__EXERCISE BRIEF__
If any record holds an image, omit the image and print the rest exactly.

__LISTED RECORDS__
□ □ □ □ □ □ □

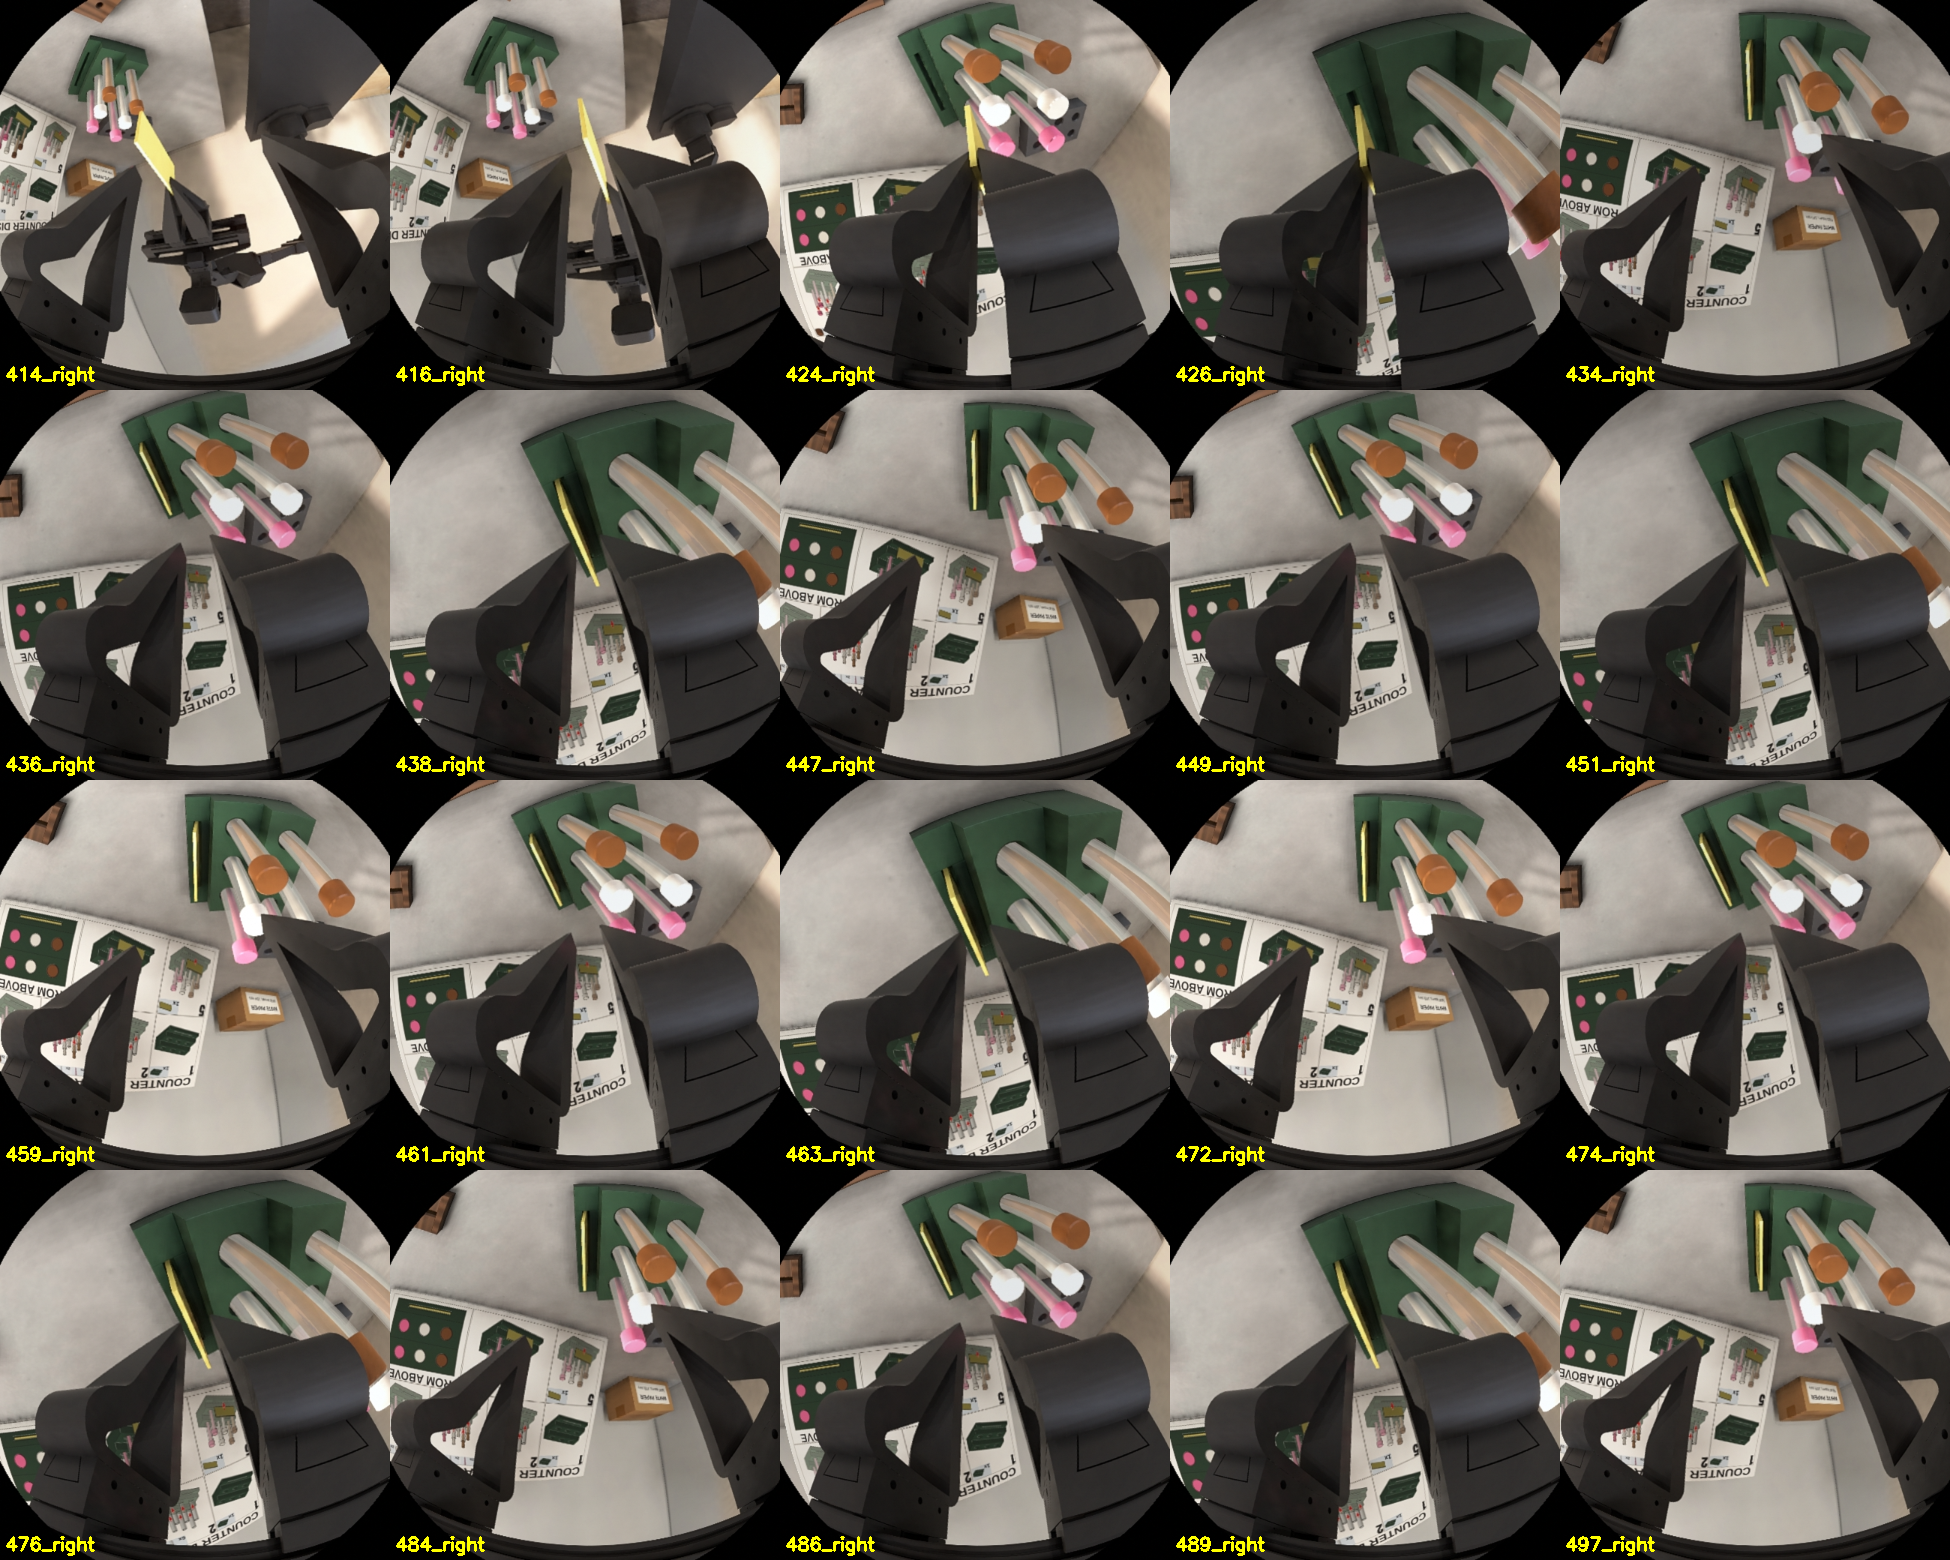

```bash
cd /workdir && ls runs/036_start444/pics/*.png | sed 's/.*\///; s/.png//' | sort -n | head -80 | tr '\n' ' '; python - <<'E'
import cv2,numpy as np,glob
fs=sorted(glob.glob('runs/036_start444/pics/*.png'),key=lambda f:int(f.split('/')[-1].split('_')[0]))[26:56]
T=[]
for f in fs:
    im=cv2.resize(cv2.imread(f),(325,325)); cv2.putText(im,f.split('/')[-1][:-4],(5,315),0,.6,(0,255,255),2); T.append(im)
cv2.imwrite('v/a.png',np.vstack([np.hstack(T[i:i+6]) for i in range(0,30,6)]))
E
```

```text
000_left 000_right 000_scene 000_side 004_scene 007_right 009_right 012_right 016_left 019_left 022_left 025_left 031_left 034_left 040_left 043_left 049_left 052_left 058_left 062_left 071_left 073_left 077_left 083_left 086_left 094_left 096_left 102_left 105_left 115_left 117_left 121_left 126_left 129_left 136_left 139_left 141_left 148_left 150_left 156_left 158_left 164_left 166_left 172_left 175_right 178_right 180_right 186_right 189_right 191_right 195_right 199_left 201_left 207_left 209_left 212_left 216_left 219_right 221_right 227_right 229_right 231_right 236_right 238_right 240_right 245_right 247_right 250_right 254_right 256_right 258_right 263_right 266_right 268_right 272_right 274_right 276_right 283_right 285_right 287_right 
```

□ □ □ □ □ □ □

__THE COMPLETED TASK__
```bash
cd /workdir && ls runs/036_start444/pics/*.png | sed 's/.*\///; s/.png//' | sort -n | head -80 | tr '\n' ' '; python - <<'E'
import cv2,numpy as np,glob
fs=sorted(glob.glob('runs/036_start444/pics/*.png'),key=lambda f:int(f.split('/')[-1].split('_')[0]))[26:56]
T=[]
for f in fs:
    im=cv2.resize(cv2.imread(f),(325,325)); cv2.putText(im,f.split('/')[-1][:-4],(5,315),0,.6,(0,255,255),2); T.append(im)
cv2.imwrite('v/a.png',np.vstack([np.hstack(T[i:i+6]) for i in range(0,30,6)]))
E
```

```text
000_left 000_right 000_scene 000_side 004_scene 007_right 009_right 012_right 016_left 019_left 022_left 025_left 031_left 034_left 040_left 043_left 049_left 052_left 058_left 062_left 071_left 073_left 077_left 083_left 086_left 094_left 096_left 102_left 105_left 115_left 117_left 121_left 126_left 129_left 136_left 139_left 141_left 148_left 150_left 156_left 158_left 164_left 166_left 172_left 175_right 178_right 180_right 186_right 189_right 191_right 195_right 199_left 201_left 207_left 209_left 212_left 216_left 219_right 221_right 227_right 229_right 231_right 236_right 238_right 240_right 245_right 247_right 250_right 254_right 256_right 258_right 263_right 266_right 268_right 272_right 274_right 276_right 283_right 285_right 287_right 
```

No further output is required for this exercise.